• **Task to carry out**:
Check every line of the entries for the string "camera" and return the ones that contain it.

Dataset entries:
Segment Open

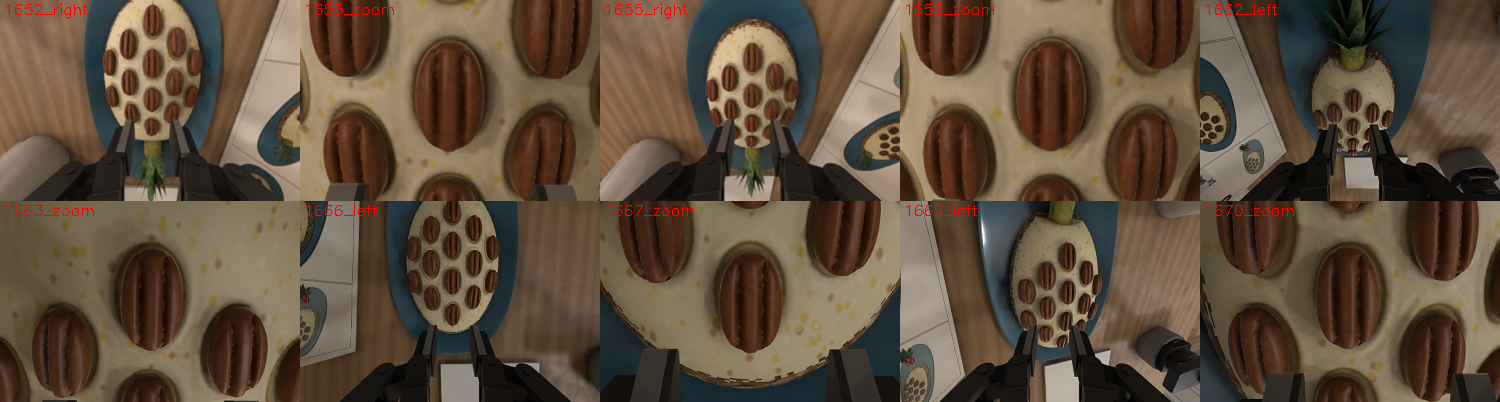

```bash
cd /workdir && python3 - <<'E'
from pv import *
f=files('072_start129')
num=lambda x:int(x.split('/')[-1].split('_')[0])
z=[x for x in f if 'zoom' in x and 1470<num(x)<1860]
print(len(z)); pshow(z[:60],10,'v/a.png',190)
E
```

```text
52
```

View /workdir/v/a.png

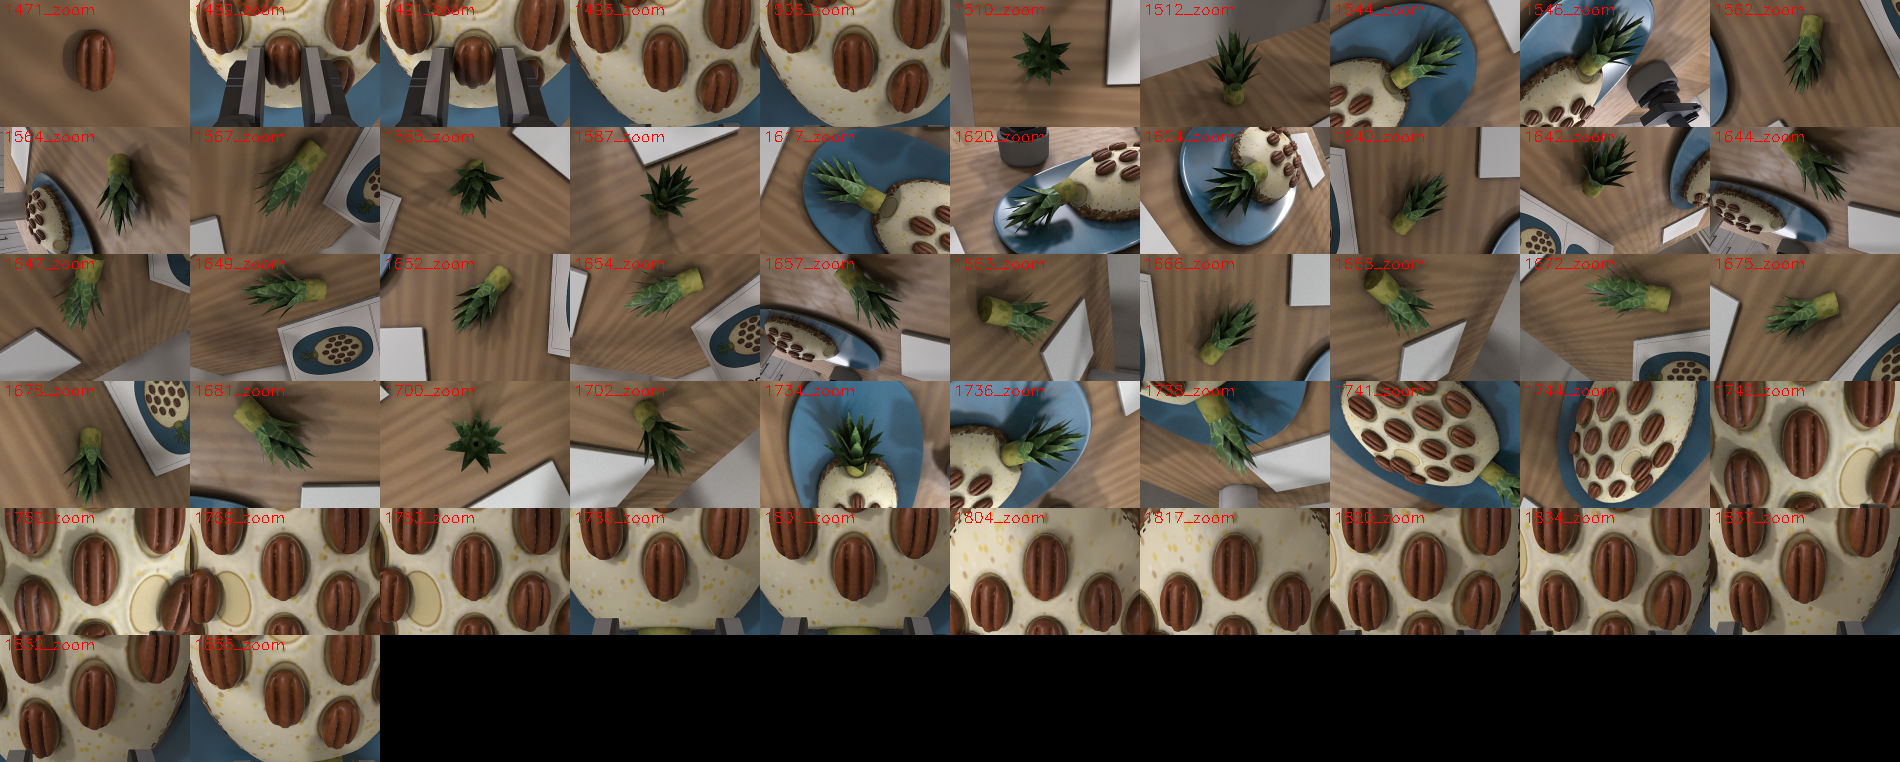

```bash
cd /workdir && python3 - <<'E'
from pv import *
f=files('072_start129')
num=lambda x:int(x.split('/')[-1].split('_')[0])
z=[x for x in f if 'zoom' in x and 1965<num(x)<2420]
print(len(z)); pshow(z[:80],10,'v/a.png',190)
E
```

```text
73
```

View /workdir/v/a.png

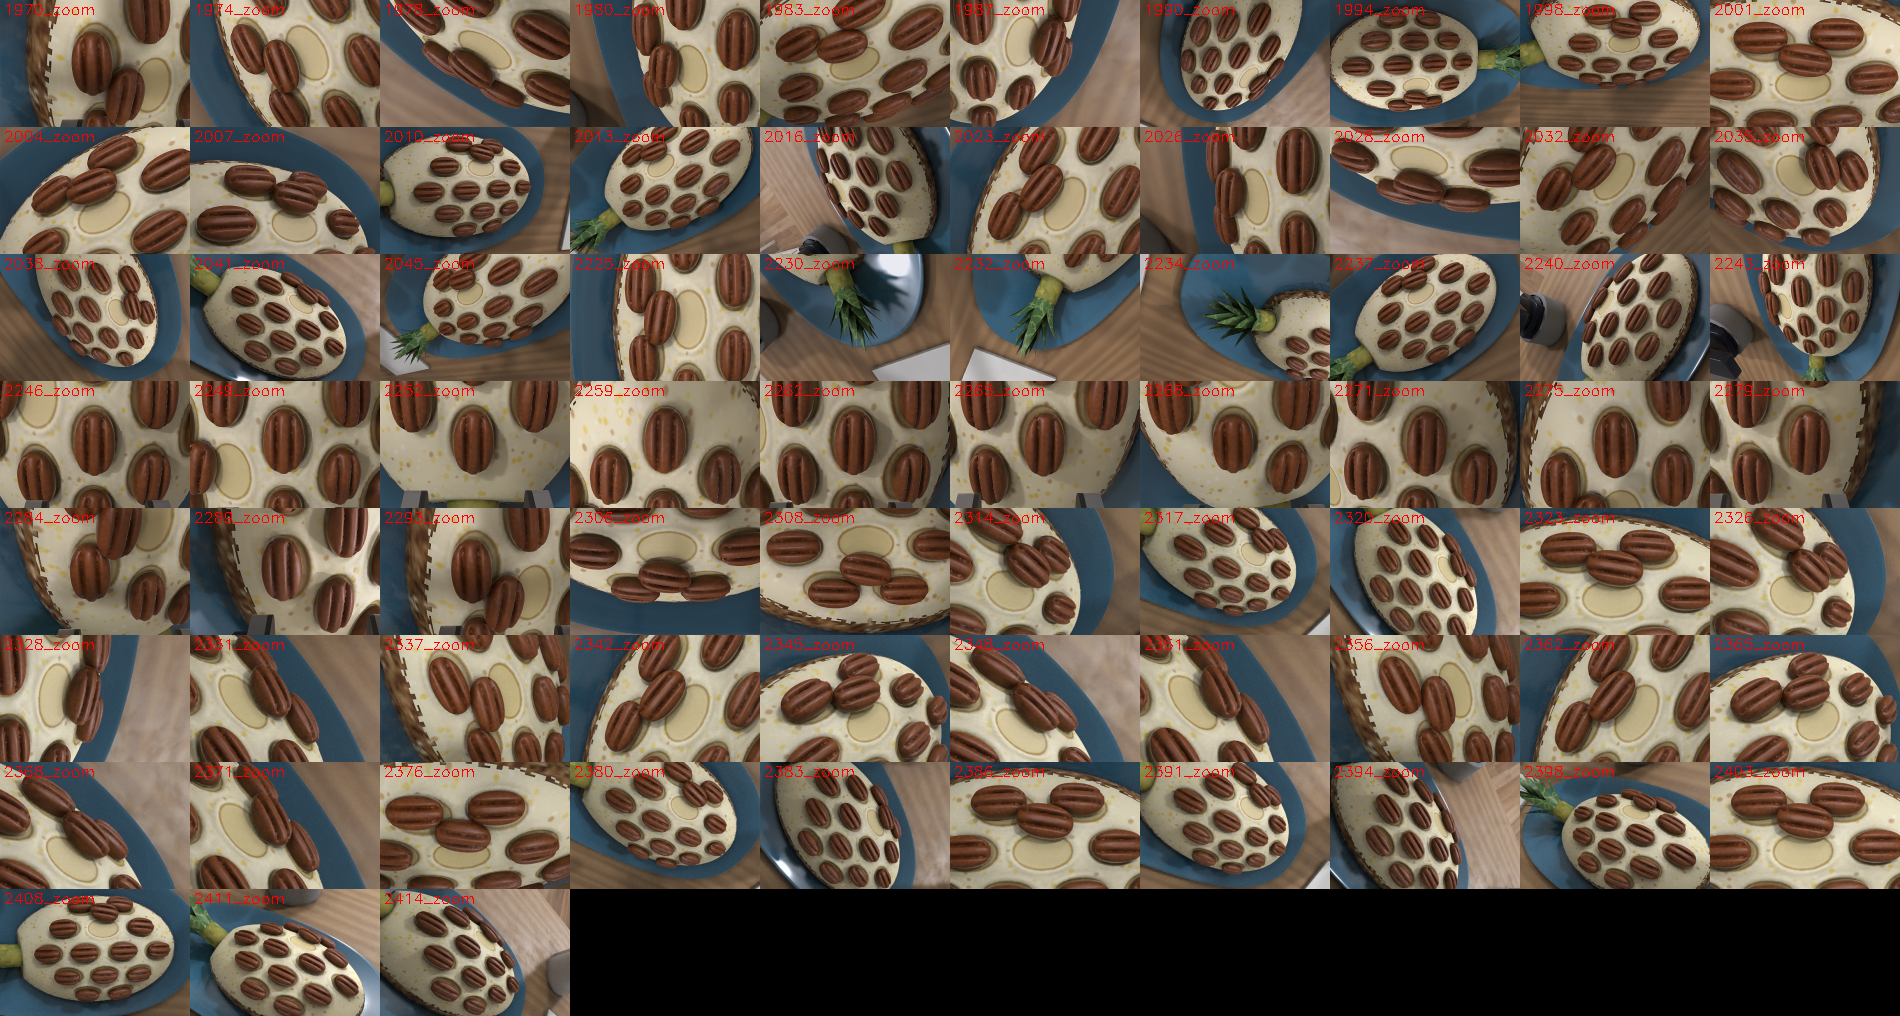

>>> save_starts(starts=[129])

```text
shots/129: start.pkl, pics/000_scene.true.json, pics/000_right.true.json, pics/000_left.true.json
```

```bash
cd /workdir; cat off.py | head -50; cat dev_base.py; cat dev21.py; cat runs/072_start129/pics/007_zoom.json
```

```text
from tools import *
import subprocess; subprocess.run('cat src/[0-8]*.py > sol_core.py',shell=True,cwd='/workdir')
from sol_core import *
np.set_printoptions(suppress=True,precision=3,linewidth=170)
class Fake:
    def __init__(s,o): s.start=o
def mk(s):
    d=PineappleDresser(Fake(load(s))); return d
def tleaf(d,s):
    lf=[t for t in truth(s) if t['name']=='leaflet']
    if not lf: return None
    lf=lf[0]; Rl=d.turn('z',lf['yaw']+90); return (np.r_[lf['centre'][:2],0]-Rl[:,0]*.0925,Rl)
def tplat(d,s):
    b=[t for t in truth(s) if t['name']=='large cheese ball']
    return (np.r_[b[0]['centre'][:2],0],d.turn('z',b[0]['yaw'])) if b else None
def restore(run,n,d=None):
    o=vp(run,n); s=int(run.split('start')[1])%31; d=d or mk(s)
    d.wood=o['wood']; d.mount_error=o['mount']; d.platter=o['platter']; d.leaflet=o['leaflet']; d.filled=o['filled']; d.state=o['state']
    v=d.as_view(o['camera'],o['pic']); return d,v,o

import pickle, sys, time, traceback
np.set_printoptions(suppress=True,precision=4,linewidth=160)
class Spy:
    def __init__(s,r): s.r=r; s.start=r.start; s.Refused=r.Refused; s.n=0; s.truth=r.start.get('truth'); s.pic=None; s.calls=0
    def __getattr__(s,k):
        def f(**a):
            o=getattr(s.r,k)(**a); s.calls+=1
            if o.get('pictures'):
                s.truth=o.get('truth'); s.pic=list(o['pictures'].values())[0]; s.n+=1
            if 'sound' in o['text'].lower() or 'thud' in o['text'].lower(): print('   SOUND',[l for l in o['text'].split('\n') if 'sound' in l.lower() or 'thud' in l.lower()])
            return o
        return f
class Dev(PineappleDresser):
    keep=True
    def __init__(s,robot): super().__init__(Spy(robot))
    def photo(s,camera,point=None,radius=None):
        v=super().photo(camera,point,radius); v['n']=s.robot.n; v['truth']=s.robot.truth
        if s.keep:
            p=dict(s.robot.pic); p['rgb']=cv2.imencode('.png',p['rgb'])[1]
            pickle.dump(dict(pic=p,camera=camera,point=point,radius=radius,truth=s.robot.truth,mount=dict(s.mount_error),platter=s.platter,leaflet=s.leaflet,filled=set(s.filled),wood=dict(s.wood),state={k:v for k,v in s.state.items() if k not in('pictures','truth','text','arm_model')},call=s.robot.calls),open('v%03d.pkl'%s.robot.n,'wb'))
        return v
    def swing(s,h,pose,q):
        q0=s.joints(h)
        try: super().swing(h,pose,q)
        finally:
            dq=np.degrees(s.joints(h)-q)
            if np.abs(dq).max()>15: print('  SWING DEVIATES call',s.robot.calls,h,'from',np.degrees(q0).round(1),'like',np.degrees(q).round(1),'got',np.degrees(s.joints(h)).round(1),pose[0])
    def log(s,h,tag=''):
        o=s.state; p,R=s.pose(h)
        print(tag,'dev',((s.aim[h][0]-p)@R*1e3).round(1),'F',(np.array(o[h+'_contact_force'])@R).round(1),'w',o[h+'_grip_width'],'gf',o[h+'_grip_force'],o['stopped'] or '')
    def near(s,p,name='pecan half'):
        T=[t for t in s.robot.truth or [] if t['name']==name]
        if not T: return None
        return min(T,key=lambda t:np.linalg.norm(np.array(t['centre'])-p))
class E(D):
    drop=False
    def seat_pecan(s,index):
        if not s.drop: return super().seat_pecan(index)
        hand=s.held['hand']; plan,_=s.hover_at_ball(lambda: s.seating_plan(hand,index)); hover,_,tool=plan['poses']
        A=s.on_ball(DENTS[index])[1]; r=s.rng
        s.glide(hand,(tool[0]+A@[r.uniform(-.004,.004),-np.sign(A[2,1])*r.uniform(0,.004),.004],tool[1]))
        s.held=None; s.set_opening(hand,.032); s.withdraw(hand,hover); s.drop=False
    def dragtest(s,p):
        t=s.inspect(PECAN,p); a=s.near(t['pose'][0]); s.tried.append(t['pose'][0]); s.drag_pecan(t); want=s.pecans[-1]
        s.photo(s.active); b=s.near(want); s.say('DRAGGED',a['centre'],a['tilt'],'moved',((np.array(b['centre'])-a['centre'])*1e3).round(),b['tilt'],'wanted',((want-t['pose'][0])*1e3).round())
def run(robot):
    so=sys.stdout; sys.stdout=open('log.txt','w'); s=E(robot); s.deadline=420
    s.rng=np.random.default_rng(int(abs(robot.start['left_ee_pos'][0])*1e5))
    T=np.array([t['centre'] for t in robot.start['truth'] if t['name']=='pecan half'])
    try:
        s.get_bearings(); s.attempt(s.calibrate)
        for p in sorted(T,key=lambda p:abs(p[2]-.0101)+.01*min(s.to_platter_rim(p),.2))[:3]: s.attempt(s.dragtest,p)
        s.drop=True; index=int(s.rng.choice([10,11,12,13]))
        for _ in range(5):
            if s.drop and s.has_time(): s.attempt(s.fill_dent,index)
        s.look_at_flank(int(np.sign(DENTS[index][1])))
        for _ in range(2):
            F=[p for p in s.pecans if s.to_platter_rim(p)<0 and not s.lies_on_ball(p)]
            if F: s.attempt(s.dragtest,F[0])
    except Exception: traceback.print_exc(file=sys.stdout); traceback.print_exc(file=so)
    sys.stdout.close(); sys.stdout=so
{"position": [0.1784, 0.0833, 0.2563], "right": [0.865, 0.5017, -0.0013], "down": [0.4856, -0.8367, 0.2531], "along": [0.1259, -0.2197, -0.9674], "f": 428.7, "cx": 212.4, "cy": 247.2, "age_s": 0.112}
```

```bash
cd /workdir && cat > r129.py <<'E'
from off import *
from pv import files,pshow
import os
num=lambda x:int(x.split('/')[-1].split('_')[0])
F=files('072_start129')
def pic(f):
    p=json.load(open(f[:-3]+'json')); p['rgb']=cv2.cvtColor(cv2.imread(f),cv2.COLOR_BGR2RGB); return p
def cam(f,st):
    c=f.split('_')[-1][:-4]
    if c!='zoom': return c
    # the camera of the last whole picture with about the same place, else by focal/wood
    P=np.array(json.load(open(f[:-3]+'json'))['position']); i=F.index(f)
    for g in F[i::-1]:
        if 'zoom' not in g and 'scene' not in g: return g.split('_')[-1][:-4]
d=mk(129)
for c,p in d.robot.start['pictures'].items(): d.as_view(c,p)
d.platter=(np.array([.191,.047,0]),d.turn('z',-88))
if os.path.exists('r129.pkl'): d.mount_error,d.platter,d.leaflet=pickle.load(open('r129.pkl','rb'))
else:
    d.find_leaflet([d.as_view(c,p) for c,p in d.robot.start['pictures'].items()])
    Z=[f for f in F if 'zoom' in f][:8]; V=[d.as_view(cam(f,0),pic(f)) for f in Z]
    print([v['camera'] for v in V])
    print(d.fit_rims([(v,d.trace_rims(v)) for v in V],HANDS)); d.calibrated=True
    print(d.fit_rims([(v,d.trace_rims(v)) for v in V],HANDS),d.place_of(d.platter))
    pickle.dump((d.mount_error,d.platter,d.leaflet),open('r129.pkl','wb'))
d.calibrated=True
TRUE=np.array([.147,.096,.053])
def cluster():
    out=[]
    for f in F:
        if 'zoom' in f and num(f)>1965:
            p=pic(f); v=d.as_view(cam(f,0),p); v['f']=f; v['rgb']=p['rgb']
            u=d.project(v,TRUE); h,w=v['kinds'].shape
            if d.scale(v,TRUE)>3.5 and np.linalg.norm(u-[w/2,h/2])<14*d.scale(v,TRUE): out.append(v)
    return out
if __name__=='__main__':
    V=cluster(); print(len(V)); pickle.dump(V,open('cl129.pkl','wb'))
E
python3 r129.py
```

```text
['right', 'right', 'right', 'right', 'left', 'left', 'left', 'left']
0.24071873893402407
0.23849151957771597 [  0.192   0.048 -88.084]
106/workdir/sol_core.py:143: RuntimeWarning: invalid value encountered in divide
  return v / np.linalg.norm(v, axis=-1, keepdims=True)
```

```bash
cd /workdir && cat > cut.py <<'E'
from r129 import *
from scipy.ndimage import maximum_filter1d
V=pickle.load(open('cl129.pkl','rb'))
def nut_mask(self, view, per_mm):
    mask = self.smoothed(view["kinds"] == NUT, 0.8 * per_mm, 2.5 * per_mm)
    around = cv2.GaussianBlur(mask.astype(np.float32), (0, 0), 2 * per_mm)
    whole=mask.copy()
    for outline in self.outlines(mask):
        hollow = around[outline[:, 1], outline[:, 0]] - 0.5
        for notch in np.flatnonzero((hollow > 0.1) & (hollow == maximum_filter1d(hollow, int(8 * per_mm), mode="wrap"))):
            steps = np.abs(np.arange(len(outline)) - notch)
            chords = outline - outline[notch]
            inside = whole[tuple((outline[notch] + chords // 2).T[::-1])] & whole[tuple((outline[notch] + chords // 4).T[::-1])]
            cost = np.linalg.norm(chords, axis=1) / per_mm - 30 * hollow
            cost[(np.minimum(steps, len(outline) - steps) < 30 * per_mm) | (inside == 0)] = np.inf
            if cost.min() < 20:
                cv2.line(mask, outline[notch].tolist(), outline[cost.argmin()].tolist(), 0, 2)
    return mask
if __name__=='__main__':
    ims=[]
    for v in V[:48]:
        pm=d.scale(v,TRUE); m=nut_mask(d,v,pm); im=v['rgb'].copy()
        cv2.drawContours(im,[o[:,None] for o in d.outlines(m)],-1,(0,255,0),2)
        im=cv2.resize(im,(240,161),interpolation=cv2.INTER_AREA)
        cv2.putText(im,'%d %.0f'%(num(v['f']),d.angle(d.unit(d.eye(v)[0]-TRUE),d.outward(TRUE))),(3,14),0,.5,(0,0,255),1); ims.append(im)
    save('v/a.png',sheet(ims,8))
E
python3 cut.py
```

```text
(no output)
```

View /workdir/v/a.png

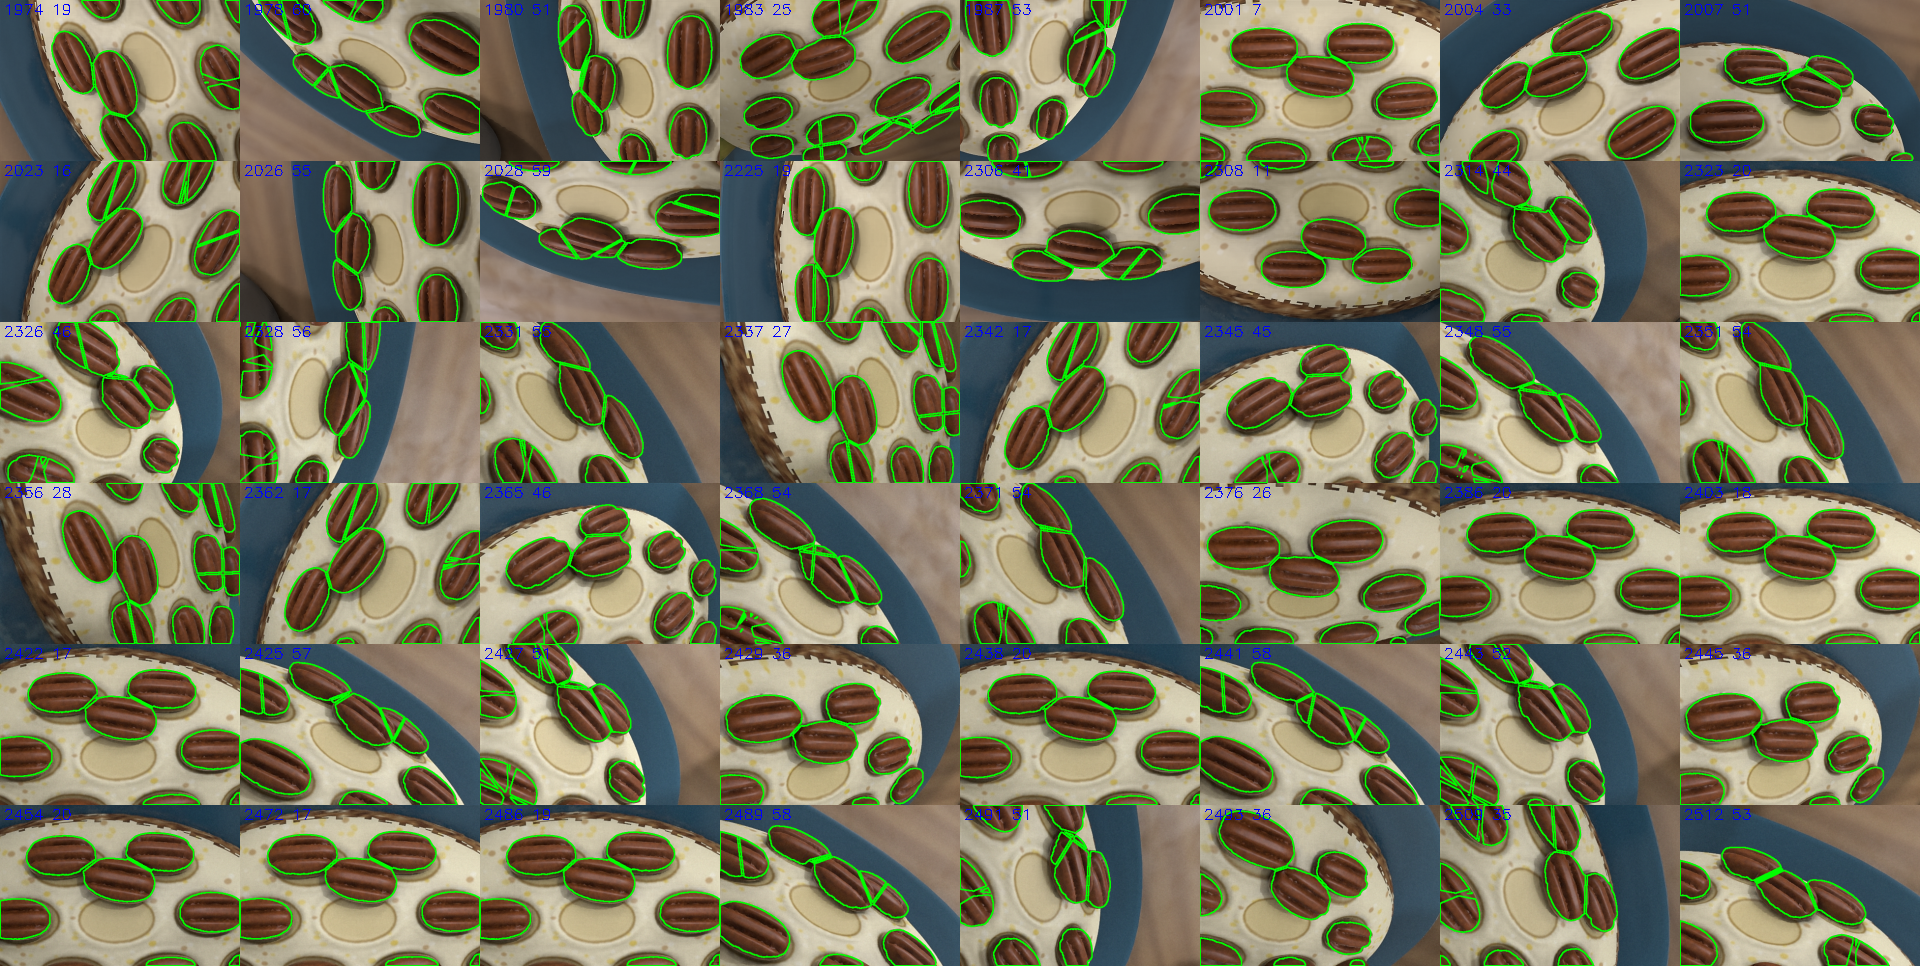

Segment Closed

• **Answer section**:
    v=d.as_view(o['camera'],o['pic']); return d,v,o
    def photo(s,camera,point=None,radius=None):
        v=super().photo(camera,point,radius); v['n']=s.robot.n; v['truth']=s.robot.truth
            pickle.dump(dict(pic=p,camera=camera,point=point,radius=radius,truth=s.robot.truth,mount=dict(s.mount_error),platter=s.platter,leaflet=s.leaflet,filled=set(s.filled),wood=dict(s.wood),state={k:v for k,v in s.state.items() if k not in('pictures','truth','text','arm_model')},call=s.robot.calls),open('v%03d.pkl'%s.robot.n,'wb'))
    # the camera of the last whole picture with about the same place, else by focal/wood
    print([v['camera'] for v in V])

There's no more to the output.